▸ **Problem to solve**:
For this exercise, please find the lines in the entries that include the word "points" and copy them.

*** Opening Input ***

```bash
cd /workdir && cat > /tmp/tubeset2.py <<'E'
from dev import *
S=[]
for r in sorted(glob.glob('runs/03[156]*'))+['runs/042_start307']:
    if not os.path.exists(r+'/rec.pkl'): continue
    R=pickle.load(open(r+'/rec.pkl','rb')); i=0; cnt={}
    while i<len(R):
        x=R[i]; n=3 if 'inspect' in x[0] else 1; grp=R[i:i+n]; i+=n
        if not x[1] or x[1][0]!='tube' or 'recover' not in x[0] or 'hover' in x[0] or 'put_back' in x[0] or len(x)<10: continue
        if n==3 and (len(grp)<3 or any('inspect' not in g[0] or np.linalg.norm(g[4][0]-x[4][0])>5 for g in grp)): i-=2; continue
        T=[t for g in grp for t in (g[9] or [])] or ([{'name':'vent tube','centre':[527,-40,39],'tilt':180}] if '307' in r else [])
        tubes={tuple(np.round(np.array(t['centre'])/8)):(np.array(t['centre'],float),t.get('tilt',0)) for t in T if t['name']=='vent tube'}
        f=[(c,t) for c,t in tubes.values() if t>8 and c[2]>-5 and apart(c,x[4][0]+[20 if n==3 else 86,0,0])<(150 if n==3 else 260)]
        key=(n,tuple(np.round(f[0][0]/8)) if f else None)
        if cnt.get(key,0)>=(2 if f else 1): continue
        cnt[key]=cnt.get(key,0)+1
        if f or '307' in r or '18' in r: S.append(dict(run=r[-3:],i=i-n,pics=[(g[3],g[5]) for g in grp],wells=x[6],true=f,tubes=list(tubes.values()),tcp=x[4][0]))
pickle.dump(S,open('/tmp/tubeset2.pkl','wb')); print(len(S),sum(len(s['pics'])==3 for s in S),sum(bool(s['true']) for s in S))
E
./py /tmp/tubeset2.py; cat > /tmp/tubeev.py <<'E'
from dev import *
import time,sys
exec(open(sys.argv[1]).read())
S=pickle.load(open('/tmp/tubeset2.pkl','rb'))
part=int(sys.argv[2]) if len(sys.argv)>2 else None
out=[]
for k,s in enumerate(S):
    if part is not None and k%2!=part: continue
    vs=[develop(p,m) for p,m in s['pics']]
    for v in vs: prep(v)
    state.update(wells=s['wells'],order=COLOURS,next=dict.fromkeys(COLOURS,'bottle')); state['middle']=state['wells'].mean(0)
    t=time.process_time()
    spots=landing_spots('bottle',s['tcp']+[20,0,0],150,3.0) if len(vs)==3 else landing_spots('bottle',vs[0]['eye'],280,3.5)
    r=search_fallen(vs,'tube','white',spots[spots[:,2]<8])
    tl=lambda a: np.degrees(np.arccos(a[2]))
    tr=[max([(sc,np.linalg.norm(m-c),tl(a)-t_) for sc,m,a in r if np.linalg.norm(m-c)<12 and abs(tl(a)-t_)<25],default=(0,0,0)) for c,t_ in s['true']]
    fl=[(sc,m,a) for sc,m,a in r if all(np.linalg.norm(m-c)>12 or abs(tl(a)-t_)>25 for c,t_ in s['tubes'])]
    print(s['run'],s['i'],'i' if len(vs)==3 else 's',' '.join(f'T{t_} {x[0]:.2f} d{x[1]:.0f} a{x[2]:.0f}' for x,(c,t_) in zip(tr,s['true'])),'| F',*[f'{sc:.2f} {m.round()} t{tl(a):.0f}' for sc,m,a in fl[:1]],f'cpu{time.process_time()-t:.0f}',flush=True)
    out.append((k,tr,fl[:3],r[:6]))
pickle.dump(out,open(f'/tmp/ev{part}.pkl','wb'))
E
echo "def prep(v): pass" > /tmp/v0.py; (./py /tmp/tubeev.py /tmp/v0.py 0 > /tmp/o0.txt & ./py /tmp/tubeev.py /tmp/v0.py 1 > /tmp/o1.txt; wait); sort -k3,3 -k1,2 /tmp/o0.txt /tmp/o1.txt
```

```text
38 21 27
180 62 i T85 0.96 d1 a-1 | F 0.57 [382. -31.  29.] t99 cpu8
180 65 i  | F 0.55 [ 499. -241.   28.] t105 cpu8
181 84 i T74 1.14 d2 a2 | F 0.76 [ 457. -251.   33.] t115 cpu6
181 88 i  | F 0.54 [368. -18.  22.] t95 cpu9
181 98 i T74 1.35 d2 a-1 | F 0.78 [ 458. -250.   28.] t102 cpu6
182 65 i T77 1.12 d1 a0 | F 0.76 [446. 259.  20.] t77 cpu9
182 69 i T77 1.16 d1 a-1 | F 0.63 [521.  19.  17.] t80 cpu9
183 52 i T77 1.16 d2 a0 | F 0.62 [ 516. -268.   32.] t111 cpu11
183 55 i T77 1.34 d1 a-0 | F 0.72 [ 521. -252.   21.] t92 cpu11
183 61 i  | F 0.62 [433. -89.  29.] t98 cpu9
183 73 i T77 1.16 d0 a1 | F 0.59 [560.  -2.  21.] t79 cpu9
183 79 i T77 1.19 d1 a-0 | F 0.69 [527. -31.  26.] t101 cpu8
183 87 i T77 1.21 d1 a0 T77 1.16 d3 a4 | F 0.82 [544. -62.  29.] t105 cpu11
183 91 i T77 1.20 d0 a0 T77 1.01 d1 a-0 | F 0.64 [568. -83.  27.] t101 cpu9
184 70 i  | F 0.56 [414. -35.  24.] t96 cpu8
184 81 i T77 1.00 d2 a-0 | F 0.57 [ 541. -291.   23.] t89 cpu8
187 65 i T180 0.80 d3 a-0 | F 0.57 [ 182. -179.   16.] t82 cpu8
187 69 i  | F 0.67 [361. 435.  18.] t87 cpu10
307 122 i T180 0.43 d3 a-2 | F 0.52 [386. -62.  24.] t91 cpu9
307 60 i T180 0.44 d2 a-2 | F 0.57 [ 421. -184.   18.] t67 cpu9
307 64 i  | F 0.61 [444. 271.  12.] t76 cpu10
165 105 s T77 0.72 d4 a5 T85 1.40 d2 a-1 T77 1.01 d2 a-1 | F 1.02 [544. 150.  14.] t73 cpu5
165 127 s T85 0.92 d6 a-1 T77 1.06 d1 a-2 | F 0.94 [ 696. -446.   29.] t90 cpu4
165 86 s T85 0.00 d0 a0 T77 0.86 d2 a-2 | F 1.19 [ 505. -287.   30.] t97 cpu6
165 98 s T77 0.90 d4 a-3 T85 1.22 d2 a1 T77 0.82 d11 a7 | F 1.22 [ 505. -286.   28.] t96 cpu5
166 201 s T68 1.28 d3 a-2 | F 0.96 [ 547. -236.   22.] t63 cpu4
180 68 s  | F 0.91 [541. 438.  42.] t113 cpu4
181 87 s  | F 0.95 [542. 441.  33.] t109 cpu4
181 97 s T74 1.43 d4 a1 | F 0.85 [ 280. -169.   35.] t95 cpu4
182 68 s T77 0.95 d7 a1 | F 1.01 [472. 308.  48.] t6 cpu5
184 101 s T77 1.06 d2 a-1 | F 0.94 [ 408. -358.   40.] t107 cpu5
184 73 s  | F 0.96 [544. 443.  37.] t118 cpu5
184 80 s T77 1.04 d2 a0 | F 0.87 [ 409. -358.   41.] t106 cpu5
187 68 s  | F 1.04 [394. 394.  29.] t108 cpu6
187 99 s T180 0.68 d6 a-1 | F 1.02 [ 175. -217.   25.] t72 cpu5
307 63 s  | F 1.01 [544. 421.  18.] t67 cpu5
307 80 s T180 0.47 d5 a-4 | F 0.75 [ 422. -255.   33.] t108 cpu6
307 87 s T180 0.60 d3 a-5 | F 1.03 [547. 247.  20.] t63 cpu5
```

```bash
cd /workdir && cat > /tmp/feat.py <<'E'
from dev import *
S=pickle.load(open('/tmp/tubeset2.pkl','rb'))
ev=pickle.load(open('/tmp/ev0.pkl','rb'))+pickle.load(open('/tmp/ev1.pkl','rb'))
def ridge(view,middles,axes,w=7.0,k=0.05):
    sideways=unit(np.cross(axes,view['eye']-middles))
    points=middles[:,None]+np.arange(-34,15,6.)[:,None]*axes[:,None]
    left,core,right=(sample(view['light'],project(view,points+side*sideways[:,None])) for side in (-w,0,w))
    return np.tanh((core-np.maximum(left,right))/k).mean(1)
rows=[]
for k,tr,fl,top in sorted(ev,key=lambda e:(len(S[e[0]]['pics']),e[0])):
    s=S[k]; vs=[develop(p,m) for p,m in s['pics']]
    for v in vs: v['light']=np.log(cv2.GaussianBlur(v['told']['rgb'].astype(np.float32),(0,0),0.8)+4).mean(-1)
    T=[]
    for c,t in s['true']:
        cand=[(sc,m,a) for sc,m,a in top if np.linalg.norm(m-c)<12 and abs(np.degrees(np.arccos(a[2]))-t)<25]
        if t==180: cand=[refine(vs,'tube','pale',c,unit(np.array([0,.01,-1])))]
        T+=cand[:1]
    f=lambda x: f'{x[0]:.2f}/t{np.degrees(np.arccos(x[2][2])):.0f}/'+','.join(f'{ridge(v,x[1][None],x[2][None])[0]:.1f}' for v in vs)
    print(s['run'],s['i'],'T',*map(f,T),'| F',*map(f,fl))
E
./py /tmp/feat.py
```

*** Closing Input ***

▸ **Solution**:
    points=middles[:,None]+np.arange(-34,15,6.)[:,None]*axes[:,None]
    left,core,right=(sample(view['light'],project(view,points+side*sideways[:,None])) for side in (-w,0,w))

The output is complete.